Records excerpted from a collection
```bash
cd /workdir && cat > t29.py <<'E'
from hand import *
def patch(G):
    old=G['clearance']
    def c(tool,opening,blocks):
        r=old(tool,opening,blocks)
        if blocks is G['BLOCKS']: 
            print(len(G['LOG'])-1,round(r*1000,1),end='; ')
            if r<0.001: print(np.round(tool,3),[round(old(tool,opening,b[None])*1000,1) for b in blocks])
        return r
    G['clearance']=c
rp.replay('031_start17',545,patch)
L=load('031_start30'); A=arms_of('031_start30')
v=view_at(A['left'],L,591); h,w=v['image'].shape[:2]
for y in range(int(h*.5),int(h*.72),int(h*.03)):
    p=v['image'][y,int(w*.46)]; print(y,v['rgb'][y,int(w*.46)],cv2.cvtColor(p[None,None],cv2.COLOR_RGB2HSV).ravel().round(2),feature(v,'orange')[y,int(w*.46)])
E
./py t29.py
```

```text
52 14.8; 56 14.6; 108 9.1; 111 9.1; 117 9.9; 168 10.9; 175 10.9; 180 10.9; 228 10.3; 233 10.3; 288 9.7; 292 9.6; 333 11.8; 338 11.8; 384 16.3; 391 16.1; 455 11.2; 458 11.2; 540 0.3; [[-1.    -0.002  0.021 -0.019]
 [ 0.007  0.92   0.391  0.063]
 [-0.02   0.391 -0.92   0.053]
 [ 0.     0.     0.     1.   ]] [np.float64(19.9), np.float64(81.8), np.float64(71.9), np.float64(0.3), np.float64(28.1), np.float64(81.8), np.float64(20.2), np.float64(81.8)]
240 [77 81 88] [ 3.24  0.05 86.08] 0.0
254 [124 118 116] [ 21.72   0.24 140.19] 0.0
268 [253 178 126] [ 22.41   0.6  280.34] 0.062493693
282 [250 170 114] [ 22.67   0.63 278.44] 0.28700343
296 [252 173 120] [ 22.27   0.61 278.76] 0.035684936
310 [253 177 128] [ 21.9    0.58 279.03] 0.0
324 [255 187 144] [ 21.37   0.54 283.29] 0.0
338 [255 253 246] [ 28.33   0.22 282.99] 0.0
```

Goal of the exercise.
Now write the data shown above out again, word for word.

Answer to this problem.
```bash
cd /workdir && cat > t29.py <<'E'
from hand import *
def patch(G):
    old=G['clearance']
    def c(tool,opening,blocks):
        r=old(tool,opening,blocks)
        if blocks is G['BLOCKS']: 
            print(len(G['LOG'])-1,round(r*1000,1),end='; ')
            if r<0.001: print(np.round(tool,3),[round(old(tool,opening,b[None])*1000,1) for b in blocks])
        return r
    G['clearance']=c
rp.replay('031_start17',545,patch)
L=load('031_start30'); A=arms_of('031_start30')
v=view_at(A['left'],L,591); h,w=v['image'].shape[:2]
for y in range(int(h*.5),int(h*.72),int(h*.03)):
    p=v['image'][y,int(w*.46)]; print(y,v['rgb'][y,int(w*.46)],cv2.cvtColor(p[None,None],cv2.COLOR_RGB2HSV).ravel().round(2),feature(v,'orange')[y,int(w*.46)])
E
./py t29.py
```

```text
52 14.8; 56 14.6; 108 9.1; 111 9.1; 117 9.9; 168 10.9; 175 10.9; 180 10.9; 228 10.3; 233 10.3; 288 9.7; 292 9.6; 333 11.8; 338 11.8; 384 16.3; 391 16.1; 455 11.2; 458 11.2; 540 0.3; [[-1.    -0.002  0.021 -0.019]
 [ 0.007  0.92   0.391  0.063]
 [-0.02   0.391 -0.92   0.053]
 [ 0.     0.     0.     1.   ]] [np.float64(19.9), np.float64(81.8), np.float64(71.9), np.float64(0.3), np.float64(28.1), np.float64(81.8), np.float64(20.2), np.float64(81.8)]
240 [77 81 88] [ 3.24  0.05 86.08] 0.0
254 [124 118 116] [ 21.72   0.24 140.19] 0.0
268 [253 178 126] [ 22.41   0.6  280.34] 0.062493693
282 [250 170 114] [ 22.67   0.63 278.44] 0.28700343
296 [252 173 120] [ 22.27   0.61 278.76] 0.035684936
310 [253 177 128] [ 21.9    0.58 279.03] 0.0
324 [255 187 144] [ 21.37   0.54 283.29] 0.0
338 [255 253 246] [ 28.33   0.22 282.99] 0.0
```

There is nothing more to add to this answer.